After joining Pixar in 1986, he oversaw the development of a graphics system called RenderMan, building on more than a decade of work by Catmull and others. RenderMan played a key role in the making of “Toy Story” and the many Pixar features that followed, generating increasingly realistic 3-D animation. But its effect on the movie business extended well beyond characters like Woody and Buzz Lightyear.

In the late 1980s, Hanrahan and his Pixar colleagues licensed RenderMan to other movie makers. They also released the RenderMan Shading language — the computer language that allowed anyone to modify the technology. As a result, the technology improved much faster.

Even before the release of “Toy Story,” RenderMan was used to create special effects for seminal films such as James Cameron’s “Terminator 2: Judgment Day” and Steven Spielberg’s “Jurassic Park.” Later, it fed the creation of movies like “Avatar,” “Titanic” and the “Lord of the Rings” trilogy.
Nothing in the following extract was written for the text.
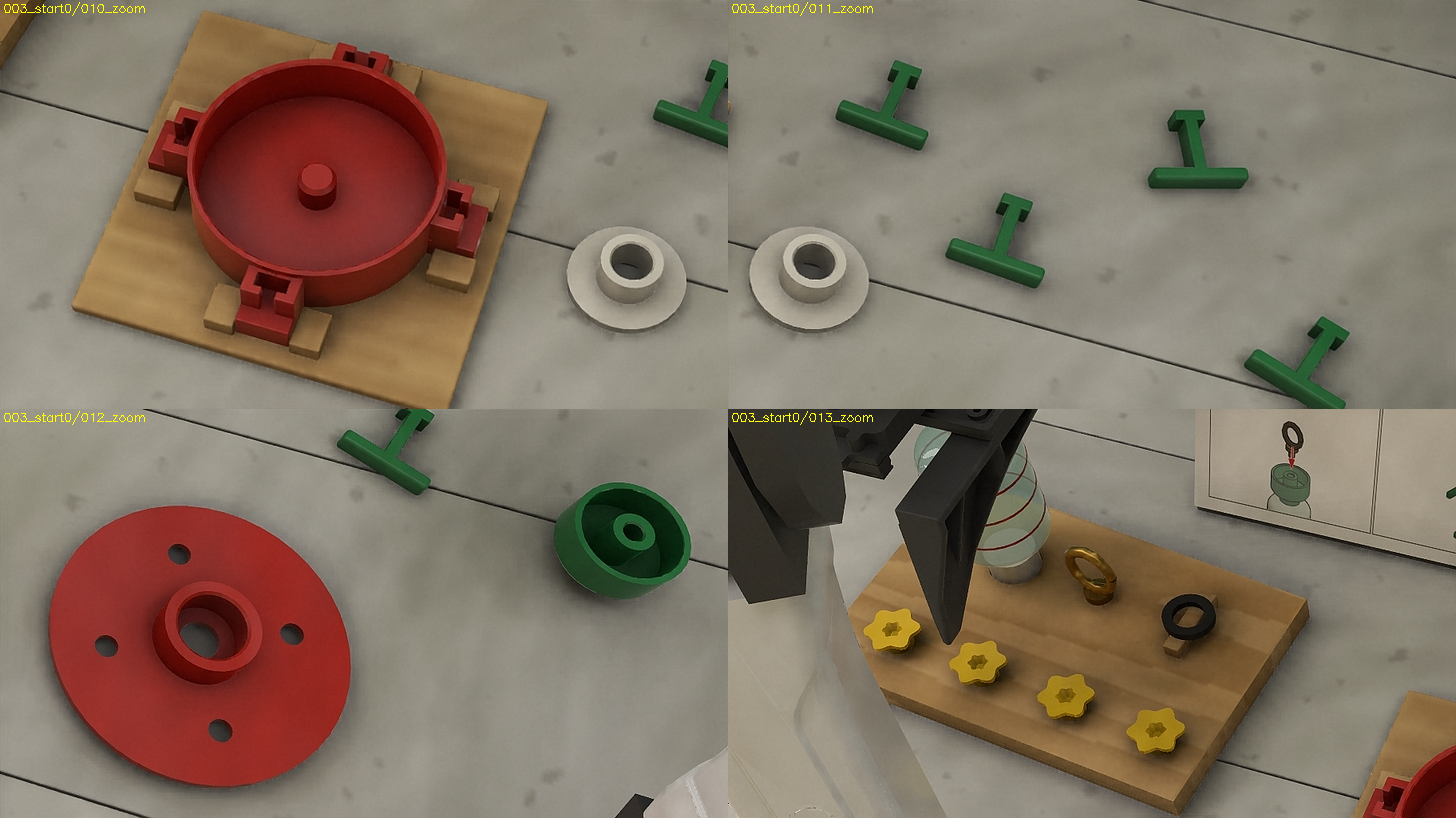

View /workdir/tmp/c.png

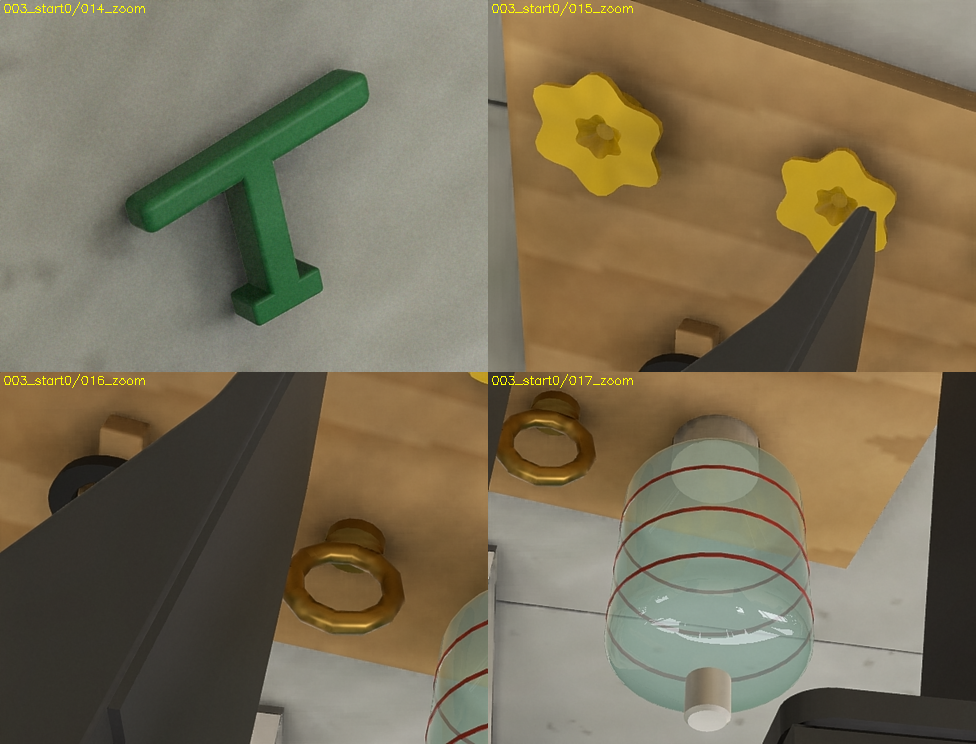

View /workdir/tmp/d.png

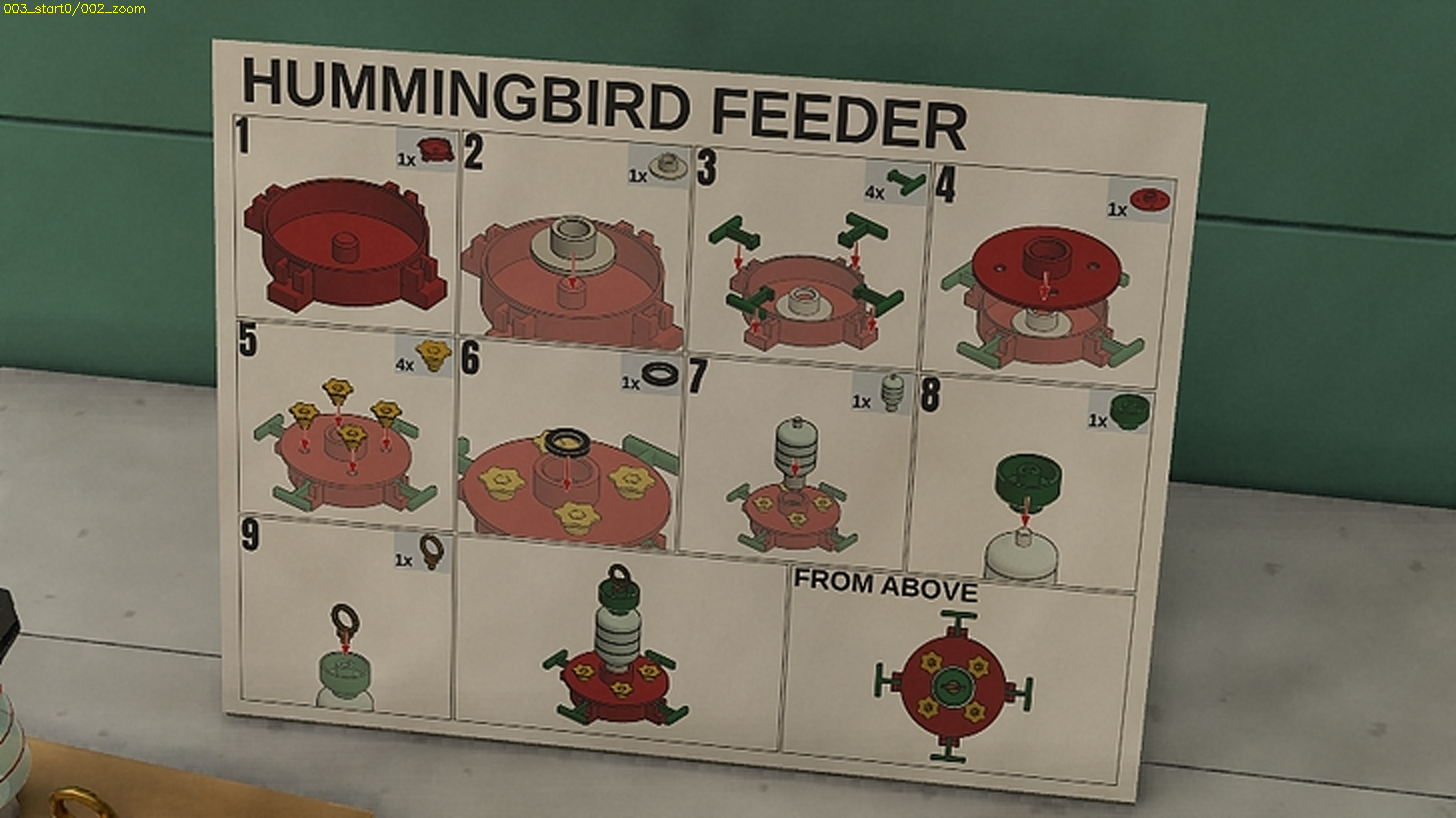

In the early 1970s, Catmull was a Ph.D. student at the University of Utah under one of the founding fathers of computer graphics, Ivan Sutherland. When he moved to the New York Institute of Technology on Long Island and later Lucasfilm, the Northern California movie production company that made the “Star Wars” films, he brought an academic’s sensibility, encouraging his engineers to share their work with the wider community of researchers.

“I had such a great time at Utah,” Catmull, 74, said in an interview. “I wanted to take a lot of the same principles and apply them to the next place.”

At Pixar, that attitude continued. Though Pixar was owned by Steve Jobs — whose belief in corporate secrecy became famous the world over as he built his other company, Apple — Pixar engineers like Hanrahan regularly published academic papers describing the underlying details of their work.

“Almost every project was owned by the community of computer scientists,” said Michael Rubin, author of “Droidmaker: George Lucas and the Digital Revolution,” who worked alongside Catmull at Lucasfilm. “A product like RenderMan was not just something made by Pixar, for Pixar. It belonged to the community.”

This accelerated the development of software and hardware like the specialized computer chips needed to generate 3-D images. These graphics processing units, or GPUs, drove the 3-D computer games that became ubiquitous in the 1990s and 2000s. Later, they played an essential role in the design of virtual reality and artificial intelligence technology, including the techniques that underpinned self-driving cars, facial recognition services and talking digital assistants like Alexa.

Much of this work was driven by new computer languages that allowed anyone to build new software for these chips — languages similar to the one that fed RenderMan. They also could trace their roots back to Hanrahan. After leaving Pixar in 1989, he continued his research as a professor at Princeton and Stanford, where he and his students helped develop those languages.

Catmull eventually became the president of Pixar, and after the Walt Disney Co. acquired Pixar in 2006, he helped remake animation at the nearly 80-year-old movie studio.

“There is no one who has had such a profound and widespread effect on computer graphics as Ed Catmull,” Rubin said.